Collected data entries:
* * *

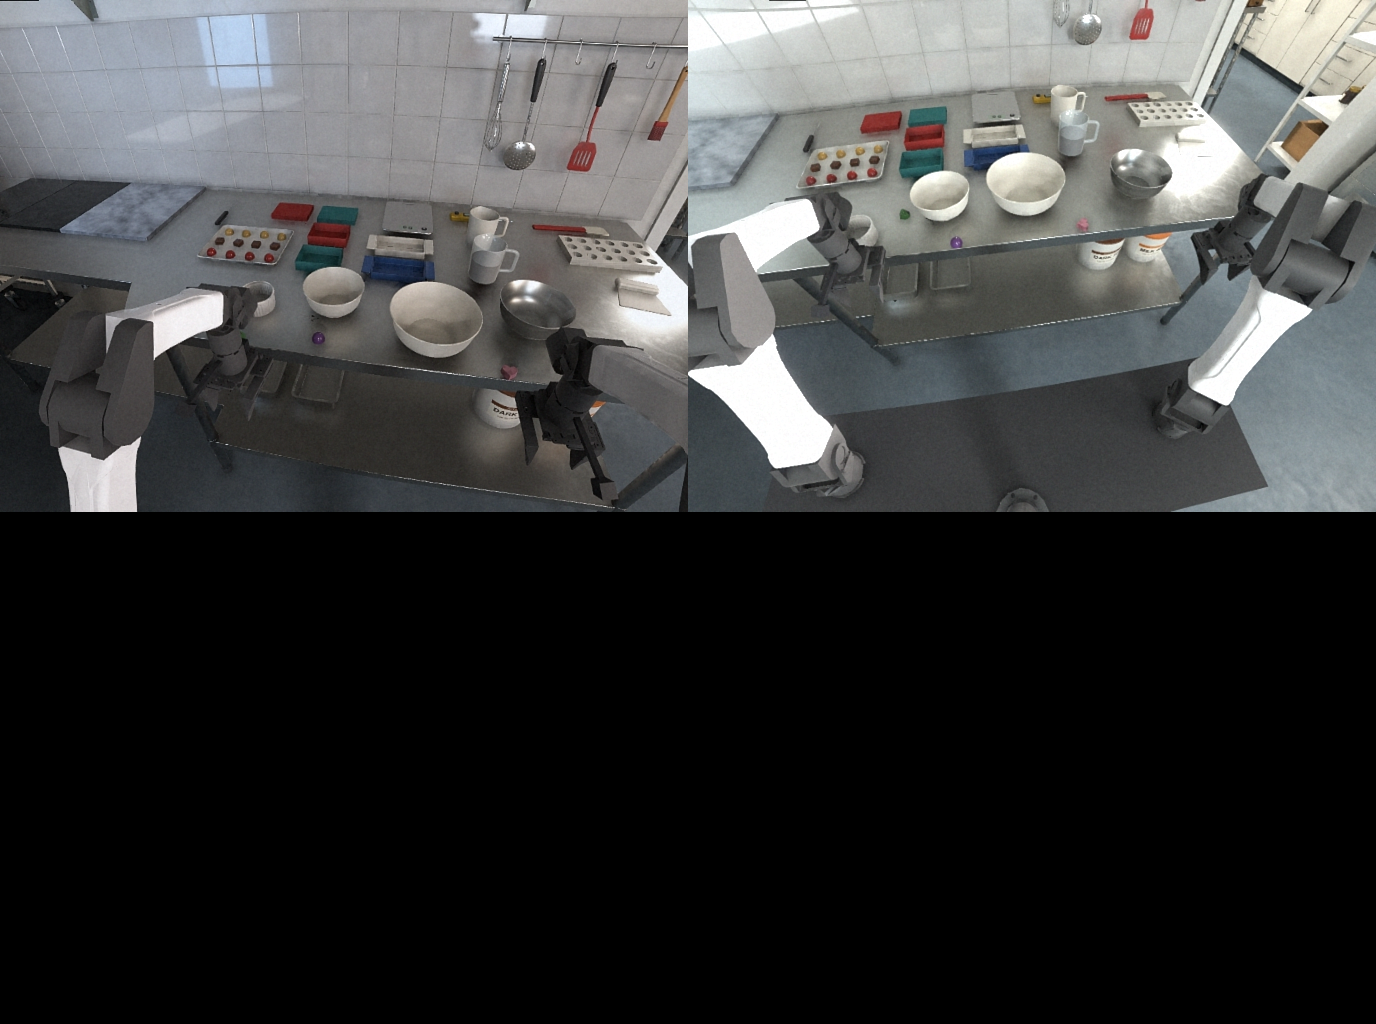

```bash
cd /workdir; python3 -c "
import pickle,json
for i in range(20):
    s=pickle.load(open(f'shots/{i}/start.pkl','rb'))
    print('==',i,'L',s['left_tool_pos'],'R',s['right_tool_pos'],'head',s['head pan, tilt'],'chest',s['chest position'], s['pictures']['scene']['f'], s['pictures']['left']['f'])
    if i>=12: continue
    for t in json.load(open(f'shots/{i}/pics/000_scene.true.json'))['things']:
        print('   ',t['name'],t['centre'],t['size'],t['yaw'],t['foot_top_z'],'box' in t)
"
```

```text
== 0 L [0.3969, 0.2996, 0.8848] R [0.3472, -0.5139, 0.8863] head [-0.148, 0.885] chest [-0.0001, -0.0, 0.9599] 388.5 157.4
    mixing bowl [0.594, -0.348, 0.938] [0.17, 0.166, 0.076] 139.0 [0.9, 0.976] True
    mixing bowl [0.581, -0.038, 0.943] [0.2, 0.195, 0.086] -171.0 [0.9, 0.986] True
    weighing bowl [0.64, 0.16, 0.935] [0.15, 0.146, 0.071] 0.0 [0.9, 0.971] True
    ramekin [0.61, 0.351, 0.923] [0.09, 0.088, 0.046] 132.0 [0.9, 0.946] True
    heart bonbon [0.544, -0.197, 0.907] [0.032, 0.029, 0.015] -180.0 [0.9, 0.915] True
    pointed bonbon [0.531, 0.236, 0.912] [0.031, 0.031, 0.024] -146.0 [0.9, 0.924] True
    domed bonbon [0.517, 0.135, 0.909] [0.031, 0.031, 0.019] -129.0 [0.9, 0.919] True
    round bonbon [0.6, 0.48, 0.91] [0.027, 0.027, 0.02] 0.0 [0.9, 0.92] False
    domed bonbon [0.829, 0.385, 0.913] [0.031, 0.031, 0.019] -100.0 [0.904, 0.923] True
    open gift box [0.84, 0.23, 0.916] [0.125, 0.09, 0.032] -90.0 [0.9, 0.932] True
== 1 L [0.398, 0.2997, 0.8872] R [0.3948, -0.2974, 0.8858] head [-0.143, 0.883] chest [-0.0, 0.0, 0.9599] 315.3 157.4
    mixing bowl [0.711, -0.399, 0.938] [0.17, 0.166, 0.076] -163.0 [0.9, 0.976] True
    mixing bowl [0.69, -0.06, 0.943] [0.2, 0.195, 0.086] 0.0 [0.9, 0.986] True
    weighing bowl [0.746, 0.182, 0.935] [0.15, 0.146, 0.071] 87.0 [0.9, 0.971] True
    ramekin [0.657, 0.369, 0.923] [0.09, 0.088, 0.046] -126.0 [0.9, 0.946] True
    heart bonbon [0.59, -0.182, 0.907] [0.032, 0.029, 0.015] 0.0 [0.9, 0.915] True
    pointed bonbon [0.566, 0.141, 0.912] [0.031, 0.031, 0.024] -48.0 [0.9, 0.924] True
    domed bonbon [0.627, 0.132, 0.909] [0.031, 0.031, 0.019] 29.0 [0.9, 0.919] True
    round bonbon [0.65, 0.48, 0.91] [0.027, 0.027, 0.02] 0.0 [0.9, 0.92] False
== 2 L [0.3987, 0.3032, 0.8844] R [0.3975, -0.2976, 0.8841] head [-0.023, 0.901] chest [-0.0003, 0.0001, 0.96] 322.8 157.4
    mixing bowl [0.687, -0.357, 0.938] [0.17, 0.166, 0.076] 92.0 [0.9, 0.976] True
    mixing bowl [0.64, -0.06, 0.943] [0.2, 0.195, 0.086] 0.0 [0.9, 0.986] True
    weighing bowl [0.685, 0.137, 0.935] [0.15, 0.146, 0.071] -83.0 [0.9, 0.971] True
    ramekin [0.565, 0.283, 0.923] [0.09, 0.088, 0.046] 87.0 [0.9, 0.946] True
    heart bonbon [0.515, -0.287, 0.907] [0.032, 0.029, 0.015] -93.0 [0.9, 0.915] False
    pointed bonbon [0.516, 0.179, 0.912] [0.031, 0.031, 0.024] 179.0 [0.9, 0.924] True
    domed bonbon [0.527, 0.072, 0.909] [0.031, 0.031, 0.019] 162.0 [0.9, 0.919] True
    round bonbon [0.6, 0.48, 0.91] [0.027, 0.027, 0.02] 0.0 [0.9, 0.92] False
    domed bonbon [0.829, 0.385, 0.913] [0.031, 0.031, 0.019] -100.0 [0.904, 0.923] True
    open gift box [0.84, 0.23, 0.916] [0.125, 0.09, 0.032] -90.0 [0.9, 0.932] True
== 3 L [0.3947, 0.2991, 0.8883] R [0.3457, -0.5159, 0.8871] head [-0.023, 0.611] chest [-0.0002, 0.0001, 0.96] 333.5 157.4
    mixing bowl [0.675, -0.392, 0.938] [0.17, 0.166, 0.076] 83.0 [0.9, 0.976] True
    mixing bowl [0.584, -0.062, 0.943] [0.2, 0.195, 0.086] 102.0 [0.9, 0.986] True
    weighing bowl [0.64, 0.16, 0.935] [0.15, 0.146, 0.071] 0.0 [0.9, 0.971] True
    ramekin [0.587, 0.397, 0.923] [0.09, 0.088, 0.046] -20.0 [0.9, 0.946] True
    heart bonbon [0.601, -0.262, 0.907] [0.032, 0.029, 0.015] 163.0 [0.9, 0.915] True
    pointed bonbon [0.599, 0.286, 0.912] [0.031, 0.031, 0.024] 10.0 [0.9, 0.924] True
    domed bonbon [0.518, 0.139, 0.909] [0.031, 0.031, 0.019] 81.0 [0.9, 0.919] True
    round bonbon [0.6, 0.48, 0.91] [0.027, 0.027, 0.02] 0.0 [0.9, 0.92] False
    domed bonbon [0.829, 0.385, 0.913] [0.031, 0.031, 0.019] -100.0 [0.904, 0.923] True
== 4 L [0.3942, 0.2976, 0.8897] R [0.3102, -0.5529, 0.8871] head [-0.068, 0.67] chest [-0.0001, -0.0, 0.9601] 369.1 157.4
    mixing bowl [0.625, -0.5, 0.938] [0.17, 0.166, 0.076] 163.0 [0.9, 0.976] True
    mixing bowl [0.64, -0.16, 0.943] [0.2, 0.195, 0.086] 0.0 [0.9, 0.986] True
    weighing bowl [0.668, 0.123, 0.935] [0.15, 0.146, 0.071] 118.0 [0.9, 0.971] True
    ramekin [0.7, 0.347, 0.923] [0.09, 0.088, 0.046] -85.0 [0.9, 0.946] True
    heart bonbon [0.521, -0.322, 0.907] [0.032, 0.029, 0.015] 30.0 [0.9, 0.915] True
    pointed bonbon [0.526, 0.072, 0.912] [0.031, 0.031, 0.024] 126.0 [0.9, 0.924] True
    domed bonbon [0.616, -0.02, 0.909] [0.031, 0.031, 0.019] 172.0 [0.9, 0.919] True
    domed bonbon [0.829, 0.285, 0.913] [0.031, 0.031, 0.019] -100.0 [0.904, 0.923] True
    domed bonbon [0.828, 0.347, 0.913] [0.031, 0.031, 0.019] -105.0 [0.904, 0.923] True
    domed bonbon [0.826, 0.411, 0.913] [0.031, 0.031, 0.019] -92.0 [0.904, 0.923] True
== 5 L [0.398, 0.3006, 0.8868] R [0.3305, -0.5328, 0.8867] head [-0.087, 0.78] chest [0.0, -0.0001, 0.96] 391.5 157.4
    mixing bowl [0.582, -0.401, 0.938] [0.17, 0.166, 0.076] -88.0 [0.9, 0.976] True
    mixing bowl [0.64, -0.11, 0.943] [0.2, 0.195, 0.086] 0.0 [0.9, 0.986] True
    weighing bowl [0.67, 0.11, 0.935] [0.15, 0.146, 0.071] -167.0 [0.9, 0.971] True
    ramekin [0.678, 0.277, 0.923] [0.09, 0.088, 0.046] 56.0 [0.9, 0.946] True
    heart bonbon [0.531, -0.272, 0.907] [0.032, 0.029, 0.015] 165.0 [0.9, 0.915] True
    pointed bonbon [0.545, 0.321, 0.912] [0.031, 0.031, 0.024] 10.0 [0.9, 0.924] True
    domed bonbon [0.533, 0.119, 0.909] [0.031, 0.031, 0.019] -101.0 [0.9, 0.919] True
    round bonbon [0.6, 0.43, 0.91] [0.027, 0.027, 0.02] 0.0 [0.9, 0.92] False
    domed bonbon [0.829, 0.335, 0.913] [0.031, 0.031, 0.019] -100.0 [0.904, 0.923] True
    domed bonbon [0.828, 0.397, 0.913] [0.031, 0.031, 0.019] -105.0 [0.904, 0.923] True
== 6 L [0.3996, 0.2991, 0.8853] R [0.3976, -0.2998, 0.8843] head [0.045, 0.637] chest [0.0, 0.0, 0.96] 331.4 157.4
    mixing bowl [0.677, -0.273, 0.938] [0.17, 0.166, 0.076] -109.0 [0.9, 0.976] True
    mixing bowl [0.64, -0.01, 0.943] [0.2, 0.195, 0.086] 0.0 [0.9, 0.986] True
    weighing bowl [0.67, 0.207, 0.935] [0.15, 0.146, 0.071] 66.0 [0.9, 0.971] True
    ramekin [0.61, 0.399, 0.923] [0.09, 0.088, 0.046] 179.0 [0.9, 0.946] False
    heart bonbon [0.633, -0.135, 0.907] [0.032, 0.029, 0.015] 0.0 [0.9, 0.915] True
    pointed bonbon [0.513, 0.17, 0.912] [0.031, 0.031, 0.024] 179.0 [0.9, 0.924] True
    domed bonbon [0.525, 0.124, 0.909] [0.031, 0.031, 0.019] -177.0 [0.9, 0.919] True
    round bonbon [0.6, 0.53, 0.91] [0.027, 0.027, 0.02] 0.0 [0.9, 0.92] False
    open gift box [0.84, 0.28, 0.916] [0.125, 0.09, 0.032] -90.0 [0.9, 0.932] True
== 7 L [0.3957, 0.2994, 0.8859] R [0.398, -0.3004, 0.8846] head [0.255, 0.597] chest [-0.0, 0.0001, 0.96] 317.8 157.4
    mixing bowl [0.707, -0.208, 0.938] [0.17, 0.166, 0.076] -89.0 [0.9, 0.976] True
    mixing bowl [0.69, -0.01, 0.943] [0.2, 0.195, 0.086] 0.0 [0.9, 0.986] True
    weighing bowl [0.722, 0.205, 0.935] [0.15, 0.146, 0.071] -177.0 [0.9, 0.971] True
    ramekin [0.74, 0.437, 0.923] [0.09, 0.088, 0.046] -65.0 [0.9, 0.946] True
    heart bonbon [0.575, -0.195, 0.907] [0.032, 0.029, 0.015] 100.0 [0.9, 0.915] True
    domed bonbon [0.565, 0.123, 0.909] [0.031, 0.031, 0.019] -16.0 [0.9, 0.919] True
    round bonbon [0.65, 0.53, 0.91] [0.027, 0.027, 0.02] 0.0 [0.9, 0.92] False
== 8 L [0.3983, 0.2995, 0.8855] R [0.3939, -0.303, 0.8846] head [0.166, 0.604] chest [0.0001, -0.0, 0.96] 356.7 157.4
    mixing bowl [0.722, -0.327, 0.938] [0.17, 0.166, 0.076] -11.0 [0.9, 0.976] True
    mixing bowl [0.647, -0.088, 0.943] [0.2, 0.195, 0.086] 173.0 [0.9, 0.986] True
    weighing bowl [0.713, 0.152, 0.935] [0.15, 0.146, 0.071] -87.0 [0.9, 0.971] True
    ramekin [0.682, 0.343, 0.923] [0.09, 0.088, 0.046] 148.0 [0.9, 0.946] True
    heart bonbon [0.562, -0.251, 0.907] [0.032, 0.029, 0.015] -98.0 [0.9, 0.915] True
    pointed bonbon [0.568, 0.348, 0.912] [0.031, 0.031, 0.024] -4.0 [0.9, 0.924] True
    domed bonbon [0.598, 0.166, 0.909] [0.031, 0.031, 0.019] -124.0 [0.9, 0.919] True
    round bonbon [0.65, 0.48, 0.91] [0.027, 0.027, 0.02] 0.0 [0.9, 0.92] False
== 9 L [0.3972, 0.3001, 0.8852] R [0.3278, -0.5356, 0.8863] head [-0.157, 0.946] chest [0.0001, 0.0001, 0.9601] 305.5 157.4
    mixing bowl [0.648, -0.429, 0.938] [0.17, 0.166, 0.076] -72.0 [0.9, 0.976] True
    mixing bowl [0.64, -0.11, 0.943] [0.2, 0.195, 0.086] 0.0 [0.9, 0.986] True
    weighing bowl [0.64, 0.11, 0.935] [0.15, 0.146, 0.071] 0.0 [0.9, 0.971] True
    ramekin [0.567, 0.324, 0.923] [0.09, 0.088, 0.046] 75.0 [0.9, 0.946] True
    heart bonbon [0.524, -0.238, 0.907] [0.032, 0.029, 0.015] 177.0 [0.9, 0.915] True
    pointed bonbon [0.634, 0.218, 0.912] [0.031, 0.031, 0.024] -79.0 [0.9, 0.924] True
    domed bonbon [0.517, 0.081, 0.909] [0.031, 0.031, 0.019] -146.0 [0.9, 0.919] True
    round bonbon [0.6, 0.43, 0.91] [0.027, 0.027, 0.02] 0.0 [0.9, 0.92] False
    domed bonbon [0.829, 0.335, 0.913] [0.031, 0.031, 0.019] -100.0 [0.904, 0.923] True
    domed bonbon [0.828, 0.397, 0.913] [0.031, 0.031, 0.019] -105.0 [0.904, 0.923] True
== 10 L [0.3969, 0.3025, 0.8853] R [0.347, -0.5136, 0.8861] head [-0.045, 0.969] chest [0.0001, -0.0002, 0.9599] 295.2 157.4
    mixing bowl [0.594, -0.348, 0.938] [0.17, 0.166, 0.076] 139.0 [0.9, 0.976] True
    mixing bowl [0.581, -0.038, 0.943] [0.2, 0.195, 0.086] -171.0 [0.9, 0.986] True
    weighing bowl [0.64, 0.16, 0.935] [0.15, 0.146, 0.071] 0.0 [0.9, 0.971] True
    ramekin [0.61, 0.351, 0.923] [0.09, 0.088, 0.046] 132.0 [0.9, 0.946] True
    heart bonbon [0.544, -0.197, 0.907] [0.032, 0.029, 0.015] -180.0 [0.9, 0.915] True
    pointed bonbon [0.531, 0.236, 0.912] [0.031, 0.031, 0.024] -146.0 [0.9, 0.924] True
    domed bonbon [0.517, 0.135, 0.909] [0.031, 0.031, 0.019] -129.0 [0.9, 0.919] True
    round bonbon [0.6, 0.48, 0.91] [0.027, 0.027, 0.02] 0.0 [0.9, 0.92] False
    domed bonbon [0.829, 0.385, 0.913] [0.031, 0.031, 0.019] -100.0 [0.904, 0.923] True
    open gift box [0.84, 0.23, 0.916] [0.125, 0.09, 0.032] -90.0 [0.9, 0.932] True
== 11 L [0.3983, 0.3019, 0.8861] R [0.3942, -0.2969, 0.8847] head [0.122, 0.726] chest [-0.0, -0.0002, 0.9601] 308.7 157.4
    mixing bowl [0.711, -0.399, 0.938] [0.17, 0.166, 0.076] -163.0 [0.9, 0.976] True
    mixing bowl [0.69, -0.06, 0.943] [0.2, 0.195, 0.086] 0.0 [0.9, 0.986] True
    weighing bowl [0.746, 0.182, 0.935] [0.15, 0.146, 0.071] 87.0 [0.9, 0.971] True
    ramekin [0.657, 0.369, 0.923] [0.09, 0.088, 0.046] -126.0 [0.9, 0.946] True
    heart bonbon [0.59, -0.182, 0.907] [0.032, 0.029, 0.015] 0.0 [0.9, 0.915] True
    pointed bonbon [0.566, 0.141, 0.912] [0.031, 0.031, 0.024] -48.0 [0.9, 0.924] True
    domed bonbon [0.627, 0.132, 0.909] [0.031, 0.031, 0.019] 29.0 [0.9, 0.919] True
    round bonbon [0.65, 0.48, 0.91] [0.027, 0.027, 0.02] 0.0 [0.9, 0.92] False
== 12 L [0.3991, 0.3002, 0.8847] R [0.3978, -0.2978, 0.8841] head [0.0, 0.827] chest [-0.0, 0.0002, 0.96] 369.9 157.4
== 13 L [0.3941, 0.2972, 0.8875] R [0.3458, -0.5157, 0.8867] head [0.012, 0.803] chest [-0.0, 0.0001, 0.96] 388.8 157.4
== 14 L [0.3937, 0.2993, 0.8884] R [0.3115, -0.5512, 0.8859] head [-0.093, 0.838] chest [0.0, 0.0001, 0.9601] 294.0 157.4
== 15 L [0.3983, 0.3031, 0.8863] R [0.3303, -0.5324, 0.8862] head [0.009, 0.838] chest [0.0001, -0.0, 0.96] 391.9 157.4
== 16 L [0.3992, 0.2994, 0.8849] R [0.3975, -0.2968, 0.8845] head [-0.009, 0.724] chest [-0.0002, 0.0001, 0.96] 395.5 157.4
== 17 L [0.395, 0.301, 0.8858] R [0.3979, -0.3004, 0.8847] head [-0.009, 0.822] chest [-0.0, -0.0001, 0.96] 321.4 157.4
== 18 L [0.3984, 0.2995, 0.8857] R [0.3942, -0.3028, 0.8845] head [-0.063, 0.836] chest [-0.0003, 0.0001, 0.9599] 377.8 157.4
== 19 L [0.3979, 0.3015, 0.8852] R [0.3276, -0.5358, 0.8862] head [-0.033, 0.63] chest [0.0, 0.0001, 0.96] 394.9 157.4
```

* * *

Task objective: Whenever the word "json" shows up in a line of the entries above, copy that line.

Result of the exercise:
import pickle,json
    for t in json.load(open(f'shots/{i}/pics/000_scene.true.json'))['things']:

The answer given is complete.